The other young author is Aurelia Sue-Ann, a Sixth Grade student of Mae’s Primary School who, according to a Stabroek News article last October, penned her first book of poetry entitled ‘A Little Poet’s World’ at age 10.The book was launched at her school where her class teacher commented on Aurelia’s vocabulary command and her love of reading. She has read books based on Greek mythology and Shakespeare among others, starting at four years old, and began writing poetry at five, according to her mother Susan Ibrahim.
Finally, there’s a young lady who was born in Guyana 25 years ago but moved with her family to the U.K. at age seven. A year ago, Letitia Michelle Wright exploded onto the global scene, and screen, in a movie role that helped earn the blockbuster film Black Panther a $1.3 billion box office draw, making it the highest-grossing superhero film ever. In fact Wright, who repeatedly references her Guyanese heritage, has become the highest-grossing box office star of 2018 with her four movies raking in a mind-boggling $1.5 billion.
Her role as Shuri, the teenage sister of the film’s title character, the king of fictional Wakanda, has people talking. That’s putting it mildly. Shuri is described as having ‘genius level intellect’ and is the mastermind behind her country’s most astonishing technological innovations. Letitia’s obvious intelligence, charisma, and beauty seem tailor-made for the part. As such, she is on par with the other actors including big names like Angela Basset, Forrest Whittaker, and Lupita Nyong’o. A Spokesman review called her acting ‘vibrant, funny, and cool’ and ‘the scene-stealer of the movie’.

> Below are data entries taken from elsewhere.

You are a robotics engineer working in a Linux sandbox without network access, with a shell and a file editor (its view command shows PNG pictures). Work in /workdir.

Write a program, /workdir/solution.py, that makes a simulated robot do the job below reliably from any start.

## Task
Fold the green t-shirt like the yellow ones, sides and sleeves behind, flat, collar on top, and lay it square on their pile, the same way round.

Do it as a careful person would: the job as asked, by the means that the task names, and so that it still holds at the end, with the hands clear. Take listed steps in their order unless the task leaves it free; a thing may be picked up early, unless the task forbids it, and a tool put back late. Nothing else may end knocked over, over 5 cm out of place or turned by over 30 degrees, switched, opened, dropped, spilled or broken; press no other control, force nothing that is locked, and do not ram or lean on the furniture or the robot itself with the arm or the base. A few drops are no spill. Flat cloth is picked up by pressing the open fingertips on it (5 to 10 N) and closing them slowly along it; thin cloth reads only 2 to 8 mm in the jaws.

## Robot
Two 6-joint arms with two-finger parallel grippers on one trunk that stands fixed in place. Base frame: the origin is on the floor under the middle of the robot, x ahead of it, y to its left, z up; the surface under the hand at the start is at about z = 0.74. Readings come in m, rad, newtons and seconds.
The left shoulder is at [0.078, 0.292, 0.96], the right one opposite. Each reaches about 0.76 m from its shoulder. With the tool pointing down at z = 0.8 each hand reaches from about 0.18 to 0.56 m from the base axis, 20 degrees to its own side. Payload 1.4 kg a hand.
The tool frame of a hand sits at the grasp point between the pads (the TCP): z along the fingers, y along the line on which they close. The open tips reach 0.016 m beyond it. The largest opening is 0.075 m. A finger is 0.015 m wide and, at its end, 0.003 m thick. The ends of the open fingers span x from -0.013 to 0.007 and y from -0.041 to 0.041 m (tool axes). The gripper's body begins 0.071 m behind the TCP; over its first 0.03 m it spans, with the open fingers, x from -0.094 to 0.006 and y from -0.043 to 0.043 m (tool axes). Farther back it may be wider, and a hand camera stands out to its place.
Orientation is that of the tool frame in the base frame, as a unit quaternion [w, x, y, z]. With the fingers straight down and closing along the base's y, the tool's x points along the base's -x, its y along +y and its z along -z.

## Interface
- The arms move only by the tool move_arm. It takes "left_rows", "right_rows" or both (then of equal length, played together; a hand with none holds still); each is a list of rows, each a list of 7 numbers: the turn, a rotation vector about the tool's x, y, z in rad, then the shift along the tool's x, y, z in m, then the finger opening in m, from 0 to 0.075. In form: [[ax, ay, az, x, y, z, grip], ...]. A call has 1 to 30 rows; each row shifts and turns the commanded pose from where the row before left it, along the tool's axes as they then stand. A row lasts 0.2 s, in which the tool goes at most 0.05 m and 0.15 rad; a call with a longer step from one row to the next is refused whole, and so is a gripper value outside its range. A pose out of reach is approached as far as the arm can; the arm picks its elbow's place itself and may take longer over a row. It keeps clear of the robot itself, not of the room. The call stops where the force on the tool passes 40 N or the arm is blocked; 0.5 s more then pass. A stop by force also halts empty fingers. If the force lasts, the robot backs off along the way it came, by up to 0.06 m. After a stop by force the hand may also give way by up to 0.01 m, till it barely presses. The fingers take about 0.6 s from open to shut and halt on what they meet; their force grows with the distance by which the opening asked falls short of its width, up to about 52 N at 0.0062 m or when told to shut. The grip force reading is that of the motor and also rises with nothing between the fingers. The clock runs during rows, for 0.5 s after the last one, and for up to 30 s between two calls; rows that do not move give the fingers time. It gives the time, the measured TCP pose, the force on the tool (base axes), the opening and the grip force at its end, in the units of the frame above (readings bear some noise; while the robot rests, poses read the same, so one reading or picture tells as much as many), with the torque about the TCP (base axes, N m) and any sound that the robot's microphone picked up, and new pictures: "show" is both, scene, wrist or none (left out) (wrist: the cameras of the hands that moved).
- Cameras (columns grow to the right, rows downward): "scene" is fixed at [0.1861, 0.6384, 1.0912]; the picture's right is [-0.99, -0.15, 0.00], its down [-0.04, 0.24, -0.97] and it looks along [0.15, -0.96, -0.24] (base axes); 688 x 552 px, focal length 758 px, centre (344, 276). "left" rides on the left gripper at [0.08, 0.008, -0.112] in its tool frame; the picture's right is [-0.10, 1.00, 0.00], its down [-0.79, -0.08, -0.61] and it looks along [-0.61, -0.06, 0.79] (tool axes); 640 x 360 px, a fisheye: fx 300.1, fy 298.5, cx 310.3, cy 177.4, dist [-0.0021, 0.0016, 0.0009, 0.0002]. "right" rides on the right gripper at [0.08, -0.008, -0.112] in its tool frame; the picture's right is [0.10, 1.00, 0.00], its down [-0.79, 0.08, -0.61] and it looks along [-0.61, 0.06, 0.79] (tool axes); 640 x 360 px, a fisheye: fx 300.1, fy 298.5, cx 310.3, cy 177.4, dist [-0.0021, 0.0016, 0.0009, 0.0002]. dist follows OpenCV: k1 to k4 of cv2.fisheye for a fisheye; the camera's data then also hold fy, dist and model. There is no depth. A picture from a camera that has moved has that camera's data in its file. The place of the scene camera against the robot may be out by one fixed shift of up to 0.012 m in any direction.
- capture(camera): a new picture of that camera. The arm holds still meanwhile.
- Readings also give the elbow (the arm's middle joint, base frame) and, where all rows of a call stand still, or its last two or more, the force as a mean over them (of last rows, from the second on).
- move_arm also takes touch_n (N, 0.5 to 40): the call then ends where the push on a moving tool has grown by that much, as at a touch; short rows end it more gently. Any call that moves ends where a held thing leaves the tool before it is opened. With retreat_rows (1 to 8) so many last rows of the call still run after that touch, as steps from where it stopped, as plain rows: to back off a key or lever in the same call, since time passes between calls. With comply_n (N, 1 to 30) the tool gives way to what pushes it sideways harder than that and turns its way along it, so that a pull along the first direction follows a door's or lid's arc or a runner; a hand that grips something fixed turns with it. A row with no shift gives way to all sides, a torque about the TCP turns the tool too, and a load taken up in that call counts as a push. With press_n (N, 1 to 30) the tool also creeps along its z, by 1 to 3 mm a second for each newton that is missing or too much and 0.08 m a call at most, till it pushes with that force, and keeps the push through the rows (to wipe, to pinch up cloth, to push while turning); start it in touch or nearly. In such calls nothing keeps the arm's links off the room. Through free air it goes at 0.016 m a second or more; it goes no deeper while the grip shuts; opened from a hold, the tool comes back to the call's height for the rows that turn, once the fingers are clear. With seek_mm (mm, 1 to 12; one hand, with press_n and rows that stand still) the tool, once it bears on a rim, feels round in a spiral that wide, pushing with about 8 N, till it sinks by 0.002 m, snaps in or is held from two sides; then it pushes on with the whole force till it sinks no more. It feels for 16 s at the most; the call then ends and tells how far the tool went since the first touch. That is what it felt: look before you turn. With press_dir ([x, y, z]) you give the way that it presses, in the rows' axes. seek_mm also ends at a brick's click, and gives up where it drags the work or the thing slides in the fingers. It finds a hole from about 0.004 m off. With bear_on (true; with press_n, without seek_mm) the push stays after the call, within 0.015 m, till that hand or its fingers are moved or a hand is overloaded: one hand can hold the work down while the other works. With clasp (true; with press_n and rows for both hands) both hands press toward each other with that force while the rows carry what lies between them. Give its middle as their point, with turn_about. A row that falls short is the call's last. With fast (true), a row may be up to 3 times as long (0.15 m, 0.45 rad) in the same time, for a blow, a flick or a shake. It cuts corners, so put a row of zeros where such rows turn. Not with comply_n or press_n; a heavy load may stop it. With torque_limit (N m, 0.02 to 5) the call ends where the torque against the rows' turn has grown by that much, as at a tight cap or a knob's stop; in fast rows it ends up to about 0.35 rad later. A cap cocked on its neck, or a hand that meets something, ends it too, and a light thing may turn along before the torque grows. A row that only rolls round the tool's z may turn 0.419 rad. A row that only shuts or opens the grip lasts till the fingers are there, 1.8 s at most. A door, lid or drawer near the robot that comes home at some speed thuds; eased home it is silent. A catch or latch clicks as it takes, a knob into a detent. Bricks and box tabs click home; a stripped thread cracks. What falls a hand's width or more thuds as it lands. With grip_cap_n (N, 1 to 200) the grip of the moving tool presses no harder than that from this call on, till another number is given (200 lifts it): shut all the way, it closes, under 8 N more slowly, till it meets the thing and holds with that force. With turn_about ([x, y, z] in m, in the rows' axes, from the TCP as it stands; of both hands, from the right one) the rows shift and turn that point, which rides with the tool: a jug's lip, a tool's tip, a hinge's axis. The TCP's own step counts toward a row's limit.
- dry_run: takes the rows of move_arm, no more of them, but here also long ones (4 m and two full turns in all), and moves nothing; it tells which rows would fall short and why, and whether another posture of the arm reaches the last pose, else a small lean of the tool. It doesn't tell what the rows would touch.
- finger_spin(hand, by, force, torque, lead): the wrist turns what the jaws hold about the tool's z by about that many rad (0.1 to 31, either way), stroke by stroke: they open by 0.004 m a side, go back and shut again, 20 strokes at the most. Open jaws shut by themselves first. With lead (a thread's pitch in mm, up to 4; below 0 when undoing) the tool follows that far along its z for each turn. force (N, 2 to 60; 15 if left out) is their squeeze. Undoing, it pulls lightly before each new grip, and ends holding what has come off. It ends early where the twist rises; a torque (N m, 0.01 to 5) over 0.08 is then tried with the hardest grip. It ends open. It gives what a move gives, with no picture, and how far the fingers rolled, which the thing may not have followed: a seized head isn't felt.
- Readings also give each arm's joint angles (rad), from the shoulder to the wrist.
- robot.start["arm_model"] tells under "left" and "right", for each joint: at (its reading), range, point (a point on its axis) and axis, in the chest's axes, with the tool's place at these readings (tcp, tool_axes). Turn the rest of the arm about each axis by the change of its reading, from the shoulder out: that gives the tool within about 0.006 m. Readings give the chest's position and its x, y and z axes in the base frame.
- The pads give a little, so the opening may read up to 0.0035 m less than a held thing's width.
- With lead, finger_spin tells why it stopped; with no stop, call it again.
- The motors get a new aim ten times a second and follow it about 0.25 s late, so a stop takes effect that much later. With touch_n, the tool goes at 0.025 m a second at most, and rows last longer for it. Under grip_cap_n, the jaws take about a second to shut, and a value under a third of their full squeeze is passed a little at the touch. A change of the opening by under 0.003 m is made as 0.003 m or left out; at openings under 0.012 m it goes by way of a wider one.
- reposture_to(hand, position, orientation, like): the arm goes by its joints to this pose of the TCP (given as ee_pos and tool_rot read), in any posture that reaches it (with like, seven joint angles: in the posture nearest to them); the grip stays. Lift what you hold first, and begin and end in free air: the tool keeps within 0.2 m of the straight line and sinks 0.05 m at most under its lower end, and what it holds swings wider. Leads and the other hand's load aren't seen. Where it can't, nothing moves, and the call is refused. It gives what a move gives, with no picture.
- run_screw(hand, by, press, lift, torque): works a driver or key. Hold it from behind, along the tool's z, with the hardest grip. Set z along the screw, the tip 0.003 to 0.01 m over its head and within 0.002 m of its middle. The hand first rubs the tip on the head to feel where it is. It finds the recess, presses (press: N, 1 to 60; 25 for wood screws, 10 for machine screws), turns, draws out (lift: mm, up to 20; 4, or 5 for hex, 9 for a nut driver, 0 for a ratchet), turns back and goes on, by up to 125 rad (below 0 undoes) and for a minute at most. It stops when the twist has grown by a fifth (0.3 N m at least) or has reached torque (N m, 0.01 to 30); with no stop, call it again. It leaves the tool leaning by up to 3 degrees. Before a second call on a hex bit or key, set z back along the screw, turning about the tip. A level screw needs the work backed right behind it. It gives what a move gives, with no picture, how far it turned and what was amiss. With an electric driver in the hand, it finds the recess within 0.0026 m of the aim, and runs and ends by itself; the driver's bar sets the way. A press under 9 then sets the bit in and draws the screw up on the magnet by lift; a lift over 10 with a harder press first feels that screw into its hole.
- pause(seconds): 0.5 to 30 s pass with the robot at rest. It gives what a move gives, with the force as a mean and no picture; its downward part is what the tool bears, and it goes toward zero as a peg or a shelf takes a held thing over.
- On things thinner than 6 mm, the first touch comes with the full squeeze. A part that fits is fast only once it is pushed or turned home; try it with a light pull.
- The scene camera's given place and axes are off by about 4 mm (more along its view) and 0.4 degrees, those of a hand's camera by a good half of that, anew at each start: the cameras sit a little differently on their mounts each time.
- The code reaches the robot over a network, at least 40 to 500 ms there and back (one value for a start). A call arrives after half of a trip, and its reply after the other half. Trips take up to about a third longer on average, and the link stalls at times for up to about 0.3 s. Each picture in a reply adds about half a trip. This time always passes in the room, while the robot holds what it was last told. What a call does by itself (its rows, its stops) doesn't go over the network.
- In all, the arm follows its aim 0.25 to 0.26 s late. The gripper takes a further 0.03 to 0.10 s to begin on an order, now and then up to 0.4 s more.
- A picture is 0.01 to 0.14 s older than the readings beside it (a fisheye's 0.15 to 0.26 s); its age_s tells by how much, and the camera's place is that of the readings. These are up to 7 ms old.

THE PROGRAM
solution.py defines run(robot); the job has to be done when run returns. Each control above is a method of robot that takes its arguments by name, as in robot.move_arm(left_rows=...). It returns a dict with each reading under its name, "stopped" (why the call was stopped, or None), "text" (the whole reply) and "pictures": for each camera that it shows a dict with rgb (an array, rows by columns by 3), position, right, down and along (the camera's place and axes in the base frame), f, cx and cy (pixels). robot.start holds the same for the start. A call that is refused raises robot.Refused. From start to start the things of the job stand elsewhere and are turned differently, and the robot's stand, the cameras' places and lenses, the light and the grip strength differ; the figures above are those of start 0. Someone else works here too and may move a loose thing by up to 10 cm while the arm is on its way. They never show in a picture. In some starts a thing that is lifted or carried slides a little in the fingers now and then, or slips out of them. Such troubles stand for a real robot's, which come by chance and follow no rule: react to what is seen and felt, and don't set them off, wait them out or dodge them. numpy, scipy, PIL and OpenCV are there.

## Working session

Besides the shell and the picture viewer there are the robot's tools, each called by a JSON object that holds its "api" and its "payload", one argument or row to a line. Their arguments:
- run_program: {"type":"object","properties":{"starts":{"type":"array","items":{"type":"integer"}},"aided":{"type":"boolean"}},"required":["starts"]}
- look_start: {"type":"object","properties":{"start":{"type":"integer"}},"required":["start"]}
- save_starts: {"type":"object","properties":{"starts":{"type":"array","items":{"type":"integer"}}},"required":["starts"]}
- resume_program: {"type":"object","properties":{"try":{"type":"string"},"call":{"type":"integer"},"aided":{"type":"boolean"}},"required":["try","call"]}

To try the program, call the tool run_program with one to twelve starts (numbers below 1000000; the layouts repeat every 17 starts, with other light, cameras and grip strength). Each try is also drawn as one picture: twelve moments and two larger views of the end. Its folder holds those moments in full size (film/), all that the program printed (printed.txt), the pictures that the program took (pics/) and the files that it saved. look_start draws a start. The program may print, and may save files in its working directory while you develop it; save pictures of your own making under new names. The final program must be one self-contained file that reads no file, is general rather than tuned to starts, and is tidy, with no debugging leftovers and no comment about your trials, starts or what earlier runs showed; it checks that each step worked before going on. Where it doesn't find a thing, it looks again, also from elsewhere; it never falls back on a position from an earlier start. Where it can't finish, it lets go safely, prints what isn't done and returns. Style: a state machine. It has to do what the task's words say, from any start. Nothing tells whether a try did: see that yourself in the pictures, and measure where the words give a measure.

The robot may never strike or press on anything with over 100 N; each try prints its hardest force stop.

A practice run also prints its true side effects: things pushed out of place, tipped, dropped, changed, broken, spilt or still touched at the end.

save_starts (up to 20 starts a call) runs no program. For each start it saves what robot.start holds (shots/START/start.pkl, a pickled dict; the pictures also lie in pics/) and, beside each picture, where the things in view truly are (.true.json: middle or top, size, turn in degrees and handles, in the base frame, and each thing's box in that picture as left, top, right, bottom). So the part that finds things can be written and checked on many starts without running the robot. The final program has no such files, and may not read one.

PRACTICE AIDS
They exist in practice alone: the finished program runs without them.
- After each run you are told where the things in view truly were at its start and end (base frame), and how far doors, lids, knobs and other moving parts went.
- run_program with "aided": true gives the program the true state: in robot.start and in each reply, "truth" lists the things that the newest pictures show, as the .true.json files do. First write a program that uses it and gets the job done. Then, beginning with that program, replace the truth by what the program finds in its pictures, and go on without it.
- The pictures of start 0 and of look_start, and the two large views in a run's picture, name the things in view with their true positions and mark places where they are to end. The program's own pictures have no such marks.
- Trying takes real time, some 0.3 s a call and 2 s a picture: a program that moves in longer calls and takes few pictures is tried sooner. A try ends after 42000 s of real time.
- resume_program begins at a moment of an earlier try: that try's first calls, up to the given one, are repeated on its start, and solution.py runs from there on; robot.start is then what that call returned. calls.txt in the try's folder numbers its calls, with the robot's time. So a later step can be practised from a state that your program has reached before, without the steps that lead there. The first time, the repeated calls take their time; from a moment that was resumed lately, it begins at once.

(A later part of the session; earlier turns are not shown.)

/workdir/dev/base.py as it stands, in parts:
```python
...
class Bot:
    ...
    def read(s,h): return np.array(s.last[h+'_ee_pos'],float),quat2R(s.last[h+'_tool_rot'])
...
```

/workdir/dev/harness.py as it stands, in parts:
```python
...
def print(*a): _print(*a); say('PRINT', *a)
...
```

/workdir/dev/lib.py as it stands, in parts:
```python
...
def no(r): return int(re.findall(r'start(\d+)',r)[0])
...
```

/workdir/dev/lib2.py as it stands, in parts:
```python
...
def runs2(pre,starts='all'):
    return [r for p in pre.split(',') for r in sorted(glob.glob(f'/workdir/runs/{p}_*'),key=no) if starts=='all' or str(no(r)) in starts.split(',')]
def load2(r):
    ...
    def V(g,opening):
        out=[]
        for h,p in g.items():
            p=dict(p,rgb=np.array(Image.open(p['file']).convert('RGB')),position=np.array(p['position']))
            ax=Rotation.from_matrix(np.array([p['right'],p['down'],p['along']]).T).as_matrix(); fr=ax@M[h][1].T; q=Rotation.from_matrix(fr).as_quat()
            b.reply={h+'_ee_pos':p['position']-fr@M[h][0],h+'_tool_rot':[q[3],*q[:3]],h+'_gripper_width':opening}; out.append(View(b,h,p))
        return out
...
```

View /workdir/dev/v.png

Speaking to her ‘Guyaneseness’ Letitia said, “It makes me feel really, really proud that as a young Guyanese woman, you know, people are being inspired, and just for them to also know that I rep Guyana wherever I go, and … for any one back home that may say ‘I always wanted to be an actor … just to know that they can do it too … it’s an honour; it’s an honour, to do that for my country.” She also brings her faith into the picture, speaking of a bout of crippling depression in 2015 during which she turned to God, the one, she revealed, who actually told her she would get the Black Panther role.
Well, there you have it – Guyana’s youth rising, hopefully to help blunt the harsh criticism of backwardness that has been leveled against us and our touted motto of ‘One People’. I suspect there are hundreds of youths right here in our country that have the potential to do what Letitia Wright, Aurelia Sue-Ann, Anaya Willabus, and Renata Burnette are doing. To this article, and to them, I add the hashtag #Guyanesegirlsreallydorock!